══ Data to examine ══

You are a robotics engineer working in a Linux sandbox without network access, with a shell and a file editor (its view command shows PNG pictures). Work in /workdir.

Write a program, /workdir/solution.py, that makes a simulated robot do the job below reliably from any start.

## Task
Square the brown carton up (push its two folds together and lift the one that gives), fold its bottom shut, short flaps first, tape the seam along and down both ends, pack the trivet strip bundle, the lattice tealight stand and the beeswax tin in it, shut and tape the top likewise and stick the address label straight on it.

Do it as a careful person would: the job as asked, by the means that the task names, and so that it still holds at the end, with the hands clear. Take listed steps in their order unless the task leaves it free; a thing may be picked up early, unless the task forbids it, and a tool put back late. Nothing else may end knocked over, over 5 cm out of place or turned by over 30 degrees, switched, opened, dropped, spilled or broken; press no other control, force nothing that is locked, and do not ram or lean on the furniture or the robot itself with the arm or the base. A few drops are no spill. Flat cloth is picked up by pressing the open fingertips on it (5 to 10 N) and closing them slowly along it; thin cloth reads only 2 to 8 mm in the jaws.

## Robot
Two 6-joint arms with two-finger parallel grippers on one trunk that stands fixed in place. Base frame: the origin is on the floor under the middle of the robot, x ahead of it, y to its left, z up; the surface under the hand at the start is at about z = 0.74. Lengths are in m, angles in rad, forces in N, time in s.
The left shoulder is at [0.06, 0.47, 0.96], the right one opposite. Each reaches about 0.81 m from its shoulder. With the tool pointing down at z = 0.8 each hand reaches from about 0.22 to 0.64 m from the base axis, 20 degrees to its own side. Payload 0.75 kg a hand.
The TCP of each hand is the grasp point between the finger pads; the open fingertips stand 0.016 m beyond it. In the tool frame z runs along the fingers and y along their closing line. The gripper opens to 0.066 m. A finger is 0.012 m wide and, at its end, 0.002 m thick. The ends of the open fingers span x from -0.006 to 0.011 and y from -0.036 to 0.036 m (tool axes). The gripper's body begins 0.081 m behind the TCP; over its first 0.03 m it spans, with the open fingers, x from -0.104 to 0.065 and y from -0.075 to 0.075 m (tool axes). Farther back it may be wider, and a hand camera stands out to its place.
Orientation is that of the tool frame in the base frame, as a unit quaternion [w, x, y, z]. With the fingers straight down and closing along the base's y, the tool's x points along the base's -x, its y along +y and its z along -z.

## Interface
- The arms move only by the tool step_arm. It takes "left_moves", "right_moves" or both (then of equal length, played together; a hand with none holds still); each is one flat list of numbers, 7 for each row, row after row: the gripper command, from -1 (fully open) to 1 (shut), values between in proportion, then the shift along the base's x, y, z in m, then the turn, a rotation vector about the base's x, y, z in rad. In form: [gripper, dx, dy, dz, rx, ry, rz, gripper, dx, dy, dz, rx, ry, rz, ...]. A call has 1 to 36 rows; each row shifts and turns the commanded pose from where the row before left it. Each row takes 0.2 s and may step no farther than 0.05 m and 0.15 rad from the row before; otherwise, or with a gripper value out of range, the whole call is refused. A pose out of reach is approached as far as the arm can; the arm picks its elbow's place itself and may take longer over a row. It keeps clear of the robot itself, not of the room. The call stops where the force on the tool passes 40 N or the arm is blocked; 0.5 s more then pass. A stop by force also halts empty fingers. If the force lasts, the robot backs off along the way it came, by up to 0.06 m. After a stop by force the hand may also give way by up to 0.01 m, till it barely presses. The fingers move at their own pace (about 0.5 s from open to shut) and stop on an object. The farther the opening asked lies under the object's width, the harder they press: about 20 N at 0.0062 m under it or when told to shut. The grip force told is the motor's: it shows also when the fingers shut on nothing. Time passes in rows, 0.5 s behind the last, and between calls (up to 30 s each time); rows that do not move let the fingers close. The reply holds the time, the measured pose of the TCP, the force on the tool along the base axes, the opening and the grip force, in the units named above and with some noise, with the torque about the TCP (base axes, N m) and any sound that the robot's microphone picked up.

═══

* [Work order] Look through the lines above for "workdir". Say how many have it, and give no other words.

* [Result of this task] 2